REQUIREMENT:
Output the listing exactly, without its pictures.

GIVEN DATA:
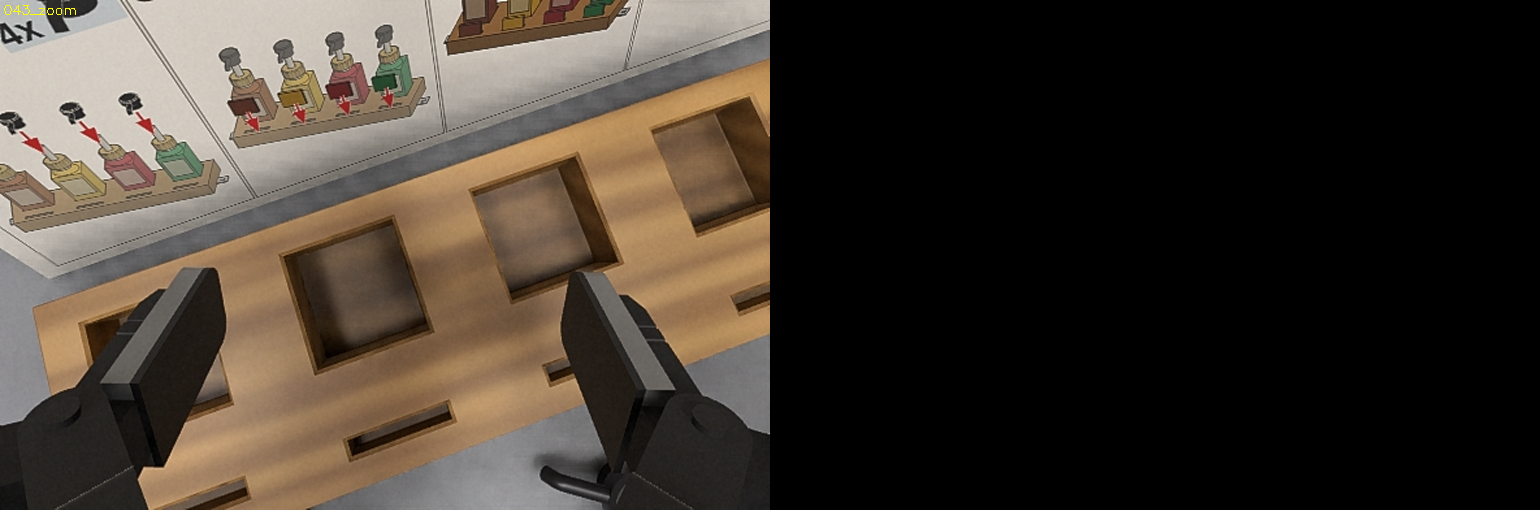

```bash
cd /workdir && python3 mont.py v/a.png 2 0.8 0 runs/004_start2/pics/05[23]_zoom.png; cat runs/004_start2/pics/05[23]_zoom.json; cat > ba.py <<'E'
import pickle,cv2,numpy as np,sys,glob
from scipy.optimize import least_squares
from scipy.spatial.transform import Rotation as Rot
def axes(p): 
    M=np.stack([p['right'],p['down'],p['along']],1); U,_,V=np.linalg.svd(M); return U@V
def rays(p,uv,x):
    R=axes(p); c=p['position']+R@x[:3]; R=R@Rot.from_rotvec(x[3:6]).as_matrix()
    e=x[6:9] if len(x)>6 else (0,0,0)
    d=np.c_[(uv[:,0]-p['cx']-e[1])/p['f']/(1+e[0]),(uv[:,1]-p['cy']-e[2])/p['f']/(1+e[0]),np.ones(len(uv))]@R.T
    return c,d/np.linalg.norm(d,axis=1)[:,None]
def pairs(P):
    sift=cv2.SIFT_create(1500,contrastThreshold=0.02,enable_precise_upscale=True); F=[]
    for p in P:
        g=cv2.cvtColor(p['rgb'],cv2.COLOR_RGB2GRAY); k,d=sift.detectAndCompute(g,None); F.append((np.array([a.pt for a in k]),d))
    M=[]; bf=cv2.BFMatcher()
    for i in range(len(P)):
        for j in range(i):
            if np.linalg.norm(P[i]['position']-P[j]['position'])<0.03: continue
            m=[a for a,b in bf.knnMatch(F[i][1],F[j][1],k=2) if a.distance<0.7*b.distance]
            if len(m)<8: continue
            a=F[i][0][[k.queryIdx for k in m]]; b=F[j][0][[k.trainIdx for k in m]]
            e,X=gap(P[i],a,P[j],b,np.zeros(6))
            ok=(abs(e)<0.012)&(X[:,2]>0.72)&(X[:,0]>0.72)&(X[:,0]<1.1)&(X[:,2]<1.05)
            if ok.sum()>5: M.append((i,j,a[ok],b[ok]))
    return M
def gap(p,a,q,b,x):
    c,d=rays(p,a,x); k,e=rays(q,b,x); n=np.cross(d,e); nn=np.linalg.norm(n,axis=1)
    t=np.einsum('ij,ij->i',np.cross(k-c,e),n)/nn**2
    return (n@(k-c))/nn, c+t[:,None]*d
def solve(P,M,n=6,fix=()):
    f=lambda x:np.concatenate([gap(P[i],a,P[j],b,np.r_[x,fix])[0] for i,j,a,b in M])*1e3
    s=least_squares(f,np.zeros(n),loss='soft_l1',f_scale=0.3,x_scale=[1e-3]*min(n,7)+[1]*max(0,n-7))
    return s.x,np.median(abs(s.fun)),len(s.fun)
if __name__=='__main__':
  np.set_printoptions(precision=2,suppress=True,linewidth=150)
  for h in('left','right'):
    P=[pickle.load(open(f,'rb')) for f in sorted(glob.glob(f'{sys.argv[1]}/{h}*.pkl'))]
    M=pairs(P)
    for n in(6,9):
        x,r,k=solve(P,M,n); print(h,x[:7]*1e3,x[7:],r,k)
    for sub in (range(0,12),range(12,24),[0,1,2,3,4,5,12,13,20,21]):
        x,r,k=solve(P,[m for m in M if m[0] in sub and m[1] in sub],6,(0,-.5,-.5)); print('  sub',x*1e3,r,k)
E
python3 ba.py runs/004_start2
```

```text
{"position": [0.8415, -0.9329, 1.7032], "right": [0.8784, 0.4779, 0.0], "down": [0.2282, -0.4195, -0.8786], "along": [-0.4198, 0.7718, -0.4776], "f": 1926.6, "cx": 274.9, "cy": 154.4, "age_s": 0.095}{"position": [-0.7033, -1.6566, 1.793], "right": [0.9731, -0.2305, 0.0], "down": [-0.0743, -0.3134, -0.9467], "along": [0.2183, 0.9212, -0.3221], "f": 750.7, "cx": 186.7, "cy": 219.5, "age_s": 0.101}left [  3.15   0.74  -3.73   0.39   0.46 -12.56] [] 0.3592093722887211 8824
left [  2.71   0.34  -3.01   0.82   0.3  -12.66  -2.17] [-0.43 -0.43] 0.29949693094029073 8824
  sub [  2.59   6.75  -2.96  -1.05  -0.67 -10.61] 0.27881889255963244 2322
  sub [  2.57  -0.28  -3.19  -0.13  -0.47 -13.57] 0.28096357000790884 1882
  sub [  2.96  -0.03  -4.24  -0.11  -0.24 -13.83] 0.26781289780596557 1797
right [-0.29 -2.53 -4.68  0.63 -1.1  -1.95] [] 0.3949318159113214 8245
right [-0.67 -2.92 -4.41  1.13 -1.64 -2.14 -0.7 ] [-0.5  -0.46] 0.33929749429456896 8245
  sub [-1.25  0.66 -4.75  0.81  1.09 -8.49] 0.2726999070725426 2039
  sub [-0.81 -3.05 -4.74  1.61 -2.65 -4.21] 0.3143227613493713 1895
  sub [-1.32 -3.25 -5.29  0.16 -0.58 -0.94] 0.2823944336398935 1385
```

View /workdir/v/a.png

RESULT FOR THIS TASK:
```bash
cd /workdir && python3 mont.py v/a.png 2 0.8 0 runs/004_start2/pics/05[23]_zoom.png; cat runs/004_start2/pics/05[23]_zoom.json; cat > ba.py <<'E'
import pickle,cv2,numpy as np,sys,glob
from scipy.optimize import least_squares
from scipy.spatial.transform import Rotation as Rot
def axes(p): 
    M=np.stack([p['right'],p['down'],p['along']],1); U,_,V=np.linalg.svd(M); return U@V
def rays(p,uv,x):
    R=axes(p); c=p['position']+R@x[:3]; R=R@Rot.from_rotvec(x[3:6]).as_matrix()
    e=x[6:9] if len(x)>6 else (0,0,0)
    d=np.c_[(uv[:,0]-p['cx']-e[1])/p['f']/(1+e[0]),(uv[:,1]-p['cy']-e[2])/p['f']/(1+e[0]),np.ones(len(uv))]@R.T
    return c,d/np.linalg.norm(d,axis=1)[:,None]
def pairs(P):
    sift=cv2.SIFT_create(1500,contrastThreshold=0.02,enable_precise_upscale=True); F=[]
    for p in P:
        g=cv2.cvtColor(p['rgb'],cv2.COLOR_RGB2GRAY); k,d=sift.detectAndCompute(g,None); F.append((np.array([a.pt for a in k]),d))
    M=[]; bf=cv2.BFMatcher()
    for i in range(len(P)):
        for j in range(i):
            if np.linalg.norm(P[i]['position']-P[j]['position'])<0.03: continue
            m=[a for a,b in bf.knnMatch(F[i][1],F[j][1],k=2) if a.distance<0.7*b.distance]
            if len(m)<8: continue
            a=F[i][0][[k.queryIdx for k in m]]; b=F[j][0][[k.trainIdx for k in m]]
            e,X=gap(P[i],a,P[j],b,np.zeros(6))
            ok=(abs(e)<0.012)&(X[:,2]>0.72)&(X[:,0]>0.72)&(X[:,0]<1.1)&(X[:,2]<1.05)
            if ok.sum()>5: M.append((i,j,a[ok],b[ok]))
    return M
def gap(p,a,q,b,x):
    c,d=rays(p,a,x); k,e=rays(q,b,x); n=np.cross(d,e); nn=np.linalg.norm(n,axis=1)
    t=np.einsum('ij,ij->i',np.cross(k-c,e),n)/nn**2
    return (n@(k-c))/nn, c+t[:,None]*d
def solve(P,M,n=6,fix=()):
    f=lambda x:np.concatenate([gap(P[i],a,P[j],b,np.r_[x,fix])[0] for i,j,a,b in M])*1e3
    s=least_squares(f,np.zeros(n),loss='soft_l1',f_scale=0.3,x_scale=[1e-3]*min(n,7)+[1]*max(0,n-7))
    return s.x,np.median(abs(s.fun)),len(s.fun)
if __name__=='__main__':
  np.set_printoptions(precision=2,suppress=True,linewidth=150)
  for h in('left','right'):
    P=[pickle.load(open(f,'rb')) for f in sorted(glob.glob(f'{sys.argv[1]}/{h}*.pkl'))]
    M=pairs(P)
    for n in(6,9):
        x,r,k=solve(P,M,n); print(h,x[:7]*1e3,x[7:],r,k)
    for sub in (range(0,12),range(12,24),[0,1,2,3,4,5,12,13,20,21]):
        x,r,k=solve(P,[m for m in M if m[0] in sub and m[1] in sub],6,(0,-.5,-.5)); print('  sub',x*1e3,r,k)
E
python3 ba.py runs/004_start2
```

```text
{"position": [0.8415, -0.9329, 1.7032], "right": [0.8784, 0.4779, 0.0], "down": [0.2282, -0.4195, -0.8786], "along": [-0.4198, 0.7718, -0.4776], "f": 1926.6, "cx": 274.9, "cy": 154.4, "age_s": 0.095}{"position": [-0.7033, -1.6566, 1.793], "right": [0.9731, -0.2305, 0.0], "down": [-0.0743, -0.3134, -0.9467], "along": [0.2183, 0.9212, -0.3221], "f": 750.7, "cx": 186.7, "cy": 219.5, "age_s": 0.101}left [  3.15   0.74  -3.73   0.39   0.46 -12.56] [] 0.3592093722887211 8824
left [  2.71   0.34  -3.01   0.82   0.3  -12.66  -2.17] [-0.43 -0.43] 0.29949693094029073 8824
  sub [  2.59   6.75  -2.96  -1.05  -0.67 -10.61] 0.27881889255963244 2322
  sub [  2.57  -0.28  -3.19  -0.13  -0.47 -13.57] 0.28096357000790884 1882
  sub [  2.96  -0.03  -4.24  -0.11  -0.24 -13.83] 0.26781289780596557 1797
right [-0.29 -2.53 -4.68  0.63 -1.1  -1.95] [] 0.3949318159113214 8245
right [-0.67 -2.92 -4.41  1.13 -1.64 -2.14 -0.7 ] [-0.5  -0.46] 0.33929749429456896 8245
  sub [-1.25  0.66 -4.75  0.81  1.09 -8.49] 0.2726999070725426 2039
  sub [-0.81 -3.05 -4.74  1.61 -2.65 -4.21] 0.3143227613493713 1895
  sub [-1.32 -3.25 -5.29  0.16 -0.58 -0.94] 0.2823944336398935 1385
```

View /workdir/v/a.png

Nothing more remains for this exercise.